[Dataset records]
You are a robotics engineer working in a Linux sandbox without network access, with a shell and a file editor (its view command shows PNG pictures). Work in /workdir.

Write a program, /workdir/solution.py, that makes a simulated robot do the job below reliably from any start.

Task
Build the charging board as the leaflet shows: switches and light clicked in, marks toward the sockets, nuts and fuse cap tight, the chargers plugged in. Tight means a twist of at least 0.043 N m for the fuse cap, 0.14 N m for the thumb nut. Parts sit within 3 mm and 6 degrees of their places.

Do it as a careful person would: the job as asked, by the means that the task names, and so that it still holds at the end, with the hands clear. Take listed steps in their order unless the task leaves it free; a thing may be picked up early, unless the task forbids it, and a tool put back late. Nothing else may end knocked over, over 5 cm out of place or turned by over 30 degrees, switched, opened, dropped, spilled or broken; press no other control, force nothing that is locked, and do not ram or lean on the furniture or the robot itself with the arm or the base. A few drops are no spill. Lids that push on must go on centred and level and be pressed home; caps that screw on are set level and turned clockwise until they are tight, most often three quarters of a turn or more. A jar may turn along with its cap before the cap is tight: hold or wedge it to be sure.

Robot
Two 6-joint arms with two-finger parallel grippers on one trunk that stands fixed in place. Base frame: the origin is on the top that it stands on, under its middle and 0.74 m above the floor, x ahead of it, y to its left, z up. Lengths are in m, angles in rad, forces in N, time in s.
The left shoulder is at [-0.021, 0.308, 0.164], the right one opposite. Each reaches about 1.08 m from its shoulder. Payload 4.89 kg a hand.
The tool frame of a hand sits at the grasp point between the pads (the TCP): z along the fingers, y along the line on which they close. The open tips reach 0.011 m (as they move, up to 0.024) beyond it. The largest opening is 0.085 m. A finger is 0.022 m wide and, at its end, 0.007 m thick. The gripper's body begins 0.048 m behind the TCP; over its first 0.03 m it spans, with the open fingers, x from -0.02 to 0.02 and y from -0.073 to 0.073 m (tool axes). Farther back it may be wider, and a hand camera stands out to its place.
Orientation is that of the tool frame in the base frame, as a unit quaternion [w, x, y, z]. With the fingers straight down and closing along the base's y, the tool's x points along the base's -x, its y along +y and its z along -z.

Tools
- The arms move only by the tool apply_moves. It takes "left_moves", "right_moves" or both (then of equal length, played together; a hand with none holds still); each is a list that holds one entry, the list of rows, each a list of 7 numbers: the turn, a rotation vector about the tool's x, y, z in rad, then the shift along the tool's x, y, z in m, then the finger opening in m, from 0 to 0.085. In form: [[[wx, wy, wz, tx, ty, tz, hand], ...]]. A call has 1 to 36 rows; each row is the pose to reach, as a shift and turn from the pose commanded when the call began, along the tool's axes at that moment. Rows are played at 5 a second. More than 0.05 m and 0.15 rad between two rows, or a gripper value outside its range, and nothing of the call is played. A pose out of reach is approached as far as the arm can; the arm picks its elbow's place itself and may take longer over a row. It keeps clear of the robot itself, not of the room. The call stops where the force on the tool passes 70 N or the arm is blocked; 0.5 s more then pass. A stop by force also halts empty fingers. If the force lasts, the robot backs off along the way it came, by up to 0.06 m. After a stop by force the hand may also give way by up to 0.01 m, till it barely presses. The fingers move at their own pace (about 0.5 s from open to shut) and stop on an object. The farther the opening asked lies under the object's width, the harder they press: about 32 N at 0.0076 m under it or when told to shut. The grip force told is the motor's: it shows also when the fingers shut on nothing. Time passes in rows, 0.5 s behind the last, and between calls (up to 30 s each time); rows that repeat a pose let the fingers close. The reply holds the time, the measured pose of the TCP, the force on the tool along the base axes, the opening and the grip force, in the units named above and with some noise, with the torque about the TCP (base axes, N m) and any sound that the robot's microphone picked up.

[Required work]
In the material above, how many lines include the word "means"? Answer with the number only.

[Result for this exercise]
2